Though judicial deference is the likely outcome of a direct challenge to DHS’s distinction between protections owed to UACs and accompanied minors, the new rule might still be vulnerable to constitutional challenges. There is a plausible argument that the Due Process Clause requires release from detention if an asylum claimant makes some preliminary showing of likelihood of success on the merits (I’ve analyzed the interaction of due process, expedited removal and habeas corpus here). Moreover, the Constitution arguably requires some reasonable floor for conditions of confinement, which would ensure accountability for DHS.

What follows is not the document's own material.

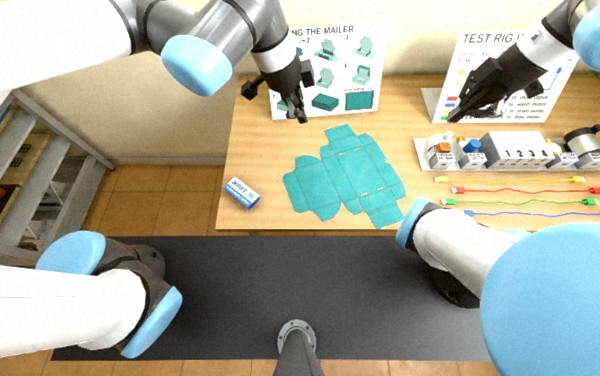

In addition, despite the new rule, a judicial role is still required for UACs in order to vindicate the original purposes of the FSA. DHS and the Department of Health and Human Services have on occasion failed to meet FSA deadlines with respect to this group. In addition, the DHS rule proposes to end UAC status for foreign nationals who were under 18 years old when they crossed the border but filed an asylum application after they turned 18. That would require initial adjudication of the asylum claim in the daunting arena of immigration judge proceedings, instead of the more low-key environment of an asylum officer interview. A federal judge should have continued jurisdiction to modify such proposals, which are inconsistent with UACs’ welfare.
In the administrative realm, the rule also leaves space for immigration advocates to press for release of families, when appropriate, and for expanded access to legal counsel. DHS’s Homeland Security Advisory Council made similar recommendations in the Customs and Border Patrol/Families and Children Care Panel Report from April of this year.
In the political realm, Obama DHS Secretary Jeh Johnson has urged attention to “push” factors like violence, climate change and economic hardship through a concerted program of aid to Central America. Regional solutions that build capacity in Mexico and elsewhere are promising, if officials engage in careful planning and follow-through. Renewed attention should also be paid to ATD and conditions of confinement. The Democratic House holds the purse strings to DHS’s budget, which provides powerful leverage for efforts to hold the department accountable.
DHS’s core distinction between UACs and accompanied minors resonates with the history, structure, and context of the FSA and will likely receive deference if questions about the DHS rule reach the Supreme Court. Even if this comes to pass, however, advocates have a range of judicial, administrative and political cards to play in efforts to limit detention, ensure that conditions are adequate, promote access to legal counsel and spur attention to “push” factors driving unauthorized immigration from Central America. On many immigration actions by the Trump administration, advocates have had to proceed on multiple legal fronts. The DHS rule presents yet another example of this imperative.